Jan-Oliver Wagner writes:
no, you are not going mad :-) StarOffice is _no_ Free Software.
Yesterday I had a talk on Free Software and GIS at University of Munster and exactly the same statement came up from the audience. It is really interesting how it evolved that so many people think of StarOffice as Free Software.
I experience the same problems :-( Sun deliberatly marketed it to achieve this result. Since OpenOffice is Free Software people say StarOffice and OpenOffice interchangeably and they even *use* StarOffice because OpenOffice is Free Software. To me it's like using Oracle because MySQL is Free Software. There is hardly any rationale in this behaviour but it's there anyway. I guess the only thing we can do is to constantly remind people that OpenOffice is Free Software, not StarOffice. That reminds me of people not willing to see the difference between the Open Source movement and the Free Software movement.
Cheers,
On Wed, 2002-04-24 at 18:14, Loic Dachary wrote:
I experience the same problems :-( Sun deliberatly marketed it to achieve this result. Since OpenOffice is Free Software people say StarOffice and OpenOffice interchangeably and they even *use* StarOffice because OpenOffice is Free Software.
What shows that StarOffice is marketed more is that we don't even have the right name for the Free alternative - the name of the software is now "OpenOffice.org" (I believe the correct short name is "OOo" :).
On the brighter side, I got pulled up for this (saying OpenOffice instead of OpenOffice.org) in something I wrote recently by a "volunteer marketer" for OpenOffice.org - so, this is obviously a problem that they recognise, and there are people reading things and making sure that people make the correct distinction between StarOffice and OpenOffice.org. Perhaps we can prod them a little so that they also make the distinction between the types of licence as well as the name - although, they may well do that already, I don't know.
Cheers,
Alex.
On Wed, Apr 24, 2002 at 06:47:59PM +0100, Alex Hudson wrote:
On the brighter side, I got pulled up for this (saying OpenOffice instead of OpenOffice.org) in something I wrote recently by a "volunteer marketer" for OpenOffice.org - so, this is obviously a problem that they recognise, and there are people reading things and making sure that people make the correct distinction between StarOffice and OpenOffice.org. Perhaps we can prod them a little so that they also make the distinction between the types of licence as well as the name - although, they may well do that already, I don't know.

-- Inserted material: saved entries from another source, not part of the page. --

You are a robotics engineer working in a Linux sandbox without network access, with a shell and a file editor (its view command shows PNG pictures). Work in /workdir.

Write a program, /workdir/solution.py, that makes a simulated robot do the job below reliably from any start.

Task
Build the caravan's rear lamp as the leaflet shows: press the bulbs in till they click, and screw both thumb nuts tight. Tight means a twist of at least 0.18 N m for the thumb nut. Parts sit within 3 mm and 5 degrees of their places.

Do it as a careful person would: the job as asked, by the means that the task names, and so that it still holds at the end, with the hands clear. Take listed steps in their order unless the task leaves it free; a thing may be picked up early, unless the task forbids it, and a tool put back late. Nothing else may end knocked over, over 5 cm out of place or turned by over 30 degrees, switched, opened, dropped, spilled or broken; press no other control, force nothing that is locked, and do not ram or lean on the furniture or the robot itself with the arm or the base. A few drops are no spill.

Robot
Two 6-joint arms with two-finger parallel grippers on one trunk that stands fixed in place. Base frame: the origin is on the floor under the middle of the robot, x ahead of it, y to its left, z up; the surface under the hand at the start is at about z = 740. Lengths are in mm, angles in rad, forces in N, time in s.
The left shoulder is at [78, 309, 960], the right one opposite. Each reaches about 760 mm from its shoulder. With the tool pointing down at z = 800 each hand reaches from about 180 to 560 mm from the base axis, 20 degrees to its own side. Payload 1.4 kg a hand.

They should just make StarOffice free and you wouldn't have those problems.
Jeroen Dekkers
On 24 Apr 2002, at 19:54, Jeroen Dekkers wrote:
On Wed, Apr 24, 2002 at 06:47:59PM +0100, Alex Hudson wrote:
On the brighter side, I got pulled up for this (saying OpenOffice instead of OpenOffice.org) in something I wrote recently by a "volunteer marketer" for OpenOffice.org - so, this is obviously a problem that they recognise, and there are people reading things and making sure that people make the correct distinction between StarOffice and OpenOffice.org. Perhaps we can prod them a little so that they also make the distinction between the types of licence as well as the name - although, they may well do that already, I don't know.
They should just make StarOffice free and you wouldn't have those problems.
SUN has just kindly agreed to go in the other direction. StarOffice has now to be paid for (as Version 6). Maybe that gets people noticing - maybe.
Cheers J.
On Thu, 2002-04-25 at 12:11, joack@gmx.net wrote:
They should just make StarOffice free and you wouldn't have those problems.
SUN has just kindly agreed to go in the other direction. StarOffice has now to be paid for (as Version 6). Maybe that gets people noticing - maybe.
On other happy news, GUADEC 3 helped spun new life into the GNOME Office project, partly because of the dire news of OO and SO.